I've been reading a series of posts by Paul White about SQL Server Isolation Levels and came across a phrase:
To emphasise the point, pseudo-constraints written in T-SQL have to
perform correctly no matter what concurrent modifications might be
occurring. An application developer might protect a sensitive
operation like that with a lock statement. The closest thing T-SQL
programmers have to that facility for at-risk stored procedure and
trigger code is the comparatively rarely-usedsp_getapplocksystem
stored procedure. That is not to say it is the only, or even preferred
option, just that it exists and can be the right choice in some
circumstances.
I am using sp_getapplock and this made me wonder if I'm using it correctly, or there is a better way to get the desired effect.

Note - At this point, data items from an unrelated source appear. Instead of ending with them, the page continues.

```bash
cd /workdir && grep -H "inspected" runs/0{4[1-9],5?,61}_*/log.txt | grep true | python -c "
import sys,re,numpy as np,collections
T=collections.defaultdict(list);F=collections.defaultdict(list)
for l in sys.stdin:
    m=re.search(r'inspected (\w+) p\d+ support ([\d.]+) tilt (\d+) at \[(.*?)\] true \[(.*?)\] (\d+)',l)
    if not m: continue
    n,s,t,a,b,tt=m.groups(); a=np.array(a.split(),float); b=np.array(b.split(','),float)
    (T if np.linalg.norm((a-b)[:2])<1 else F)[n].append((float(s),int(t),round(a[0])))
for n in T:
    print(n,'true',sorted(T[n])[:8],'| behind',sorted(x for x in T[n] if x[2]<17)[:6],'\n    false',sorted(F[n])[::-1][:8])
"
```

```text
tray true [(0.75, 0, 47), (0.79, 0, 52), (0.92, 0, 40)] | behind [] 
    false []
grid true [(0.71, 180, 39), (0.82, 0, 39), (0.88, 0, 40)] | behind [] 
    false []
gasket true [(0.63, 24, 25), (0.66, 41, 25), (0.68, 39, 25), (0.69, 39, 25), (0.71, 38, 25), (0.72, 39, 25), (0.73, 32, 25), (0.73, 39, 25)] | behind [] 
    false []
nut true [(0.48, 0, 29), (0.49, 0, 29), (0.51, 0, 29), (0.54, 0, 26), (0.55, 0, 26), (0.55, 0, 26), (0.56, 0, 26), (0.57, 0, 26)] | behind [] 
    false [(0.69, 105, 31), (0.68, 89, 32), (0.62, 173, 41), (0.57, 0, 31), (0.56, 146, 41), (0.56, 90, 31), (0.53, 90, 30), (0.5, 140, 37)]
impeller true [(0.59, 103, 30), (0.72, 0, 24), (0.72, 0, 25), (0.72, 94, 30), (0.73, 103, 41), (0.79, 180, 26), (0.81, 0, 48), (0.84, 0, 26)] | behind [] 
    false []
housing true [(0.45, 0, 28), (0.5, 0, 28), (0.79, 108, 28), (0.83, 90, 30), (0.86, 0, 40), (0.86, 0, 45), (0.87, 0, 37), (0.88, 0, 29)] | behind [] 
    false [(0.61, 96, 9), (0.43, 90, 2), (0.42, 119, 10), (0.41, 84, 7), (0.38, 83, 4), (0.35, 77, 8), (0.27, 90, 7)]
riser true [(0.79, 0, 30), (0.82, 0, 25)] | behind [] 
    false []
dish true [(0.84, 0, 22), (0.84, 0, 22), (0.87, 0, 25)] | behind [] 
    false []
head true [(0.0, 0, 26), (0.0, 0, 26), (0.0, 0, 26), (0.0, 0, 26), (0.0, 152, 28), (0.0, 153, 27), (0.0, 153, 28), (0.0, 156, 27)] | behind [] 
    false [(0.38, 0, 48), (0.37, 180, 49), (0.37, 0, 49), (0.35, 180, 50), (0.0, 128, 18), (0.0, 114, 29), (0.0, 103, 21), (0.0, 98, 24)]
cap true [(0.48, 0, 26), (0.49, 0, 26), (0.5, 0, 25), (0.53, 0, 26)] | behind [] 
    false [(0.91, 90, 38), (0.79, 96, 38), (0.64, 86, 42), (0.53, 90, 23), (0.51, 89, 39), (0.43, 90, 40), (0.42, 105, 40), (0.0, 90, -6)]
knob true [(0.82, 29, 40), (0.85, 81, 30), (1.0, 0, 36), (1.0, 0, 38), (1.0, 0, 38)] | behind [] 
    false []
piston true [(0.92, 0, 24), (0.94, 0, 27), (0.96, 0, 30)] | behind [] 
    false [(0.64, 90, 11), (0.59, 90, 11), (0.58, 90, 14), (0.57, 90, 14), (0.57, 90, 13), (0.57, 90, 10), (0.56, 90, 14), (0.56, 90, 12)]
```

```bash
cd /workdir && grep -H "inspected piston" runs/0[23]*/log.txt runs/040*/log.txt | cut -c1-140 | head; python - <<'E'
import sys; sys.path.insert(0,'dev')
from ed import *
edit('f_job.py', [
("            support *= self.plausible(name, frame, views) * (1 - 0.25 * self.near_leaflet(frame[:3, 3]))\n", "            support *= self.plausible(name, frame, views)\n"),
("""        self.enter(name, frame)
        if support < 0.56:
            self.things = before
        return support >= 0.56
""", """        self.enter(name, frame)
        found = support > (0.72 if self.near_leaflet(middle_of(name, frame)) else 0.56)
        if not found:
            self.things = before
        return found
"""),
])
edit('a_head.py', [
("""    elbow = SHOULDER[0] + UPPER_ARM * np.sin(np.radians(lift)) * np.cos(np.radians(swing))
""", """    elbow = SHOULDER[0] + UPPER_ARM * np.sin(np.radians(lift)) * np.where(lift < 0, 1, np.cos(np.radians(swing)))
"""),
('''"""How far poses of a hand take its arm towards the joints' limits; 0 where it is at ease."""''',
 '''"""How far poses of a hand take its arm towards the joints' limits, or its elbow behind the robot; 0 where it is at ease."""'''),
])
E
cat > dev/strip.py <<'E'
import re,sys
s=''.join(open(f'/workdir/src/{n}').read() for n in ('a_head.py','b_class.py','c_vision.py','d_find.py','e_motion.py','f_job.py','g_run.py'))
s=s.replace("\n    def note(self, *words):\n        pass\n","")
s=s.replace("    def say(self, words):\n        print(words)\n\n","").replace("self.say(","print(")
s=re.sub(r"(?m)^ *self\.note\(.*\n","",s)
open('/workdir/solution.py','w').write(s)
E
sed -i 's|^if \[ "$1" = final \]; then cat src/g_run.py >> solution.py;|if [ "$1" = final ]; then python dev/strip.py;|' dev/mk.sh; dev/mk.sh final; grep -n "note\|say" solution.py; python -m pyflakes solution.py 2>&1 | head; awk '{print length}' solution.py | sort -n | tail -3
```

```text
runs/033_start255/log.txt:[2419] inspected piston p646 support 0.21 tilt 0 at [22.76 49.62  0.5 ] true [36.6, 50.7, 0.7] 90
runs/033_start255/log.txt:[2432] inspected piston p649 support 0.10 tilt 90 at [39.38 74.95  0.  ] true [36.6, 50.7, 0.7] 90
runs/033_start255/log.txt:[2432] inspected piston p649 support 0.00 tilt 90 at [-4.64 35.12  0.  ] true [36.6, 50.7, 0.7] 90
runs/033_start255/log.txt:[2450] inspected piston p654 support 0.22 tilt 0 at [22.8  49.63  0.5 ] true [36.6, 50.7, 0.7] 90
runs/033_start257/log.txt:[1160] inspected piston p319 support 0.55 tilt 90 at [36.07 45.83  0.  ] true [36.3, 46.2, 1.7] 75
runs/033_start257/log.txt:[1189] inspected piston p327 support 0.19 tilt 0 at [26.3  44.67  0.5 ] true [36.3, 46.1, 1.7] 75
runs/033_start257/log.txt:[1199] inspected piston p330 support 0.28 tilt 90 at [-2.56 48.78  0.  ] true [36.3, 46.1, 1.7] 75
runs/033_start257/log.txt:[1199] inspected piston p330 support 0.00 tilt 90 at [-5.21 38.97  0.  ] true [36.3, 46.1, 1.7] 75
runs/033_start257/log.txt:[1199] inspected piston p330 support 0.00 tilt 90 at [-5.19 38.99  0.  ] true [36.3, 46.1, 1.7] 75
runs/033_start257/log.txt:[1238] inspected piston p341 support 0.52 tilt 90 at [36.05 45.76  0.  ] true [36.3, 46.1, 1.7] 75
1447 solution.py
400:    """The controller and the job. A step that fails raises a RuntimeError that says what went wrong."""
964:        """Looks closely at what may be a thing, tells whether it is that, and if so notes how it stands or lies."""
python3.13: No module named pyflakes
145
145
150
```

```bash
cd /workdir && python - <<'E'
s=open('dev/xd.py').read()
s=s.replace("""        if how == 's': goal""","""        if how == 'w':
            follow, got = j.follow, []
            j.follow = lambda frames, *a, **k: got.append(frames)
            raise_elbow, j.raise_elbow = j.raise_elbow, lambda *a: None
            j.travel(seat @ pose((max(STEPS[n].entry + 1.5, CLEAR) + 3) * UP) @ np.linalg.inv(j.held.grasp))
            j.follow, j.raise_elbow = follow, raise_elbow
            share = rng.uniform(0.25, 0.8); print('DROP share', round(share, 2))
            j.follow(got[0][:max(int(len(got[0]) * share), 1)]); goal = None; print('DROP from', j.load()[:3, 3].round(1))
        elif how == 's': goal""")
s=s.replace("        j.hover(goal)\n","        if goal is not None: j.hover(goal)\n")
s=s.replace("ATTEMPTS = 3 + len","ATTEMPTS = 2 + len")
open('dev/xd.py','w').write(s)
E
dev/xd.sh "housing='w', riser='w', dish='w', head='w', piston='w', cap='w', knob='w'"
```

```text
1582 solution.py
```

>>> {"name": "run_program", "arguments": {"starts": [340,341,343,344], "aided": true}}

I have a C++ application that processes so called "Building servers" in a loop 24/7. There is a table with the list of these Building Servers (about 200 rows). New rows can be added at any time, but it doesn't happen often. Rows are never deleted, but they can be marked as inactive. Processing a server may take from few seconds to dozens of minutes, each server is different, some are "small", some are "large". Once a server is processed, application has to wait at least 20 minutes before processing it again (the servers should not be polled too often). Application starts 10 threads that perform the processing in parallel, but I must guarantee that no two threads attempt to process the same server at the same time. Two different servers can and should be processed simultaneously, but each server can be processed not more often than once in 20 minutes.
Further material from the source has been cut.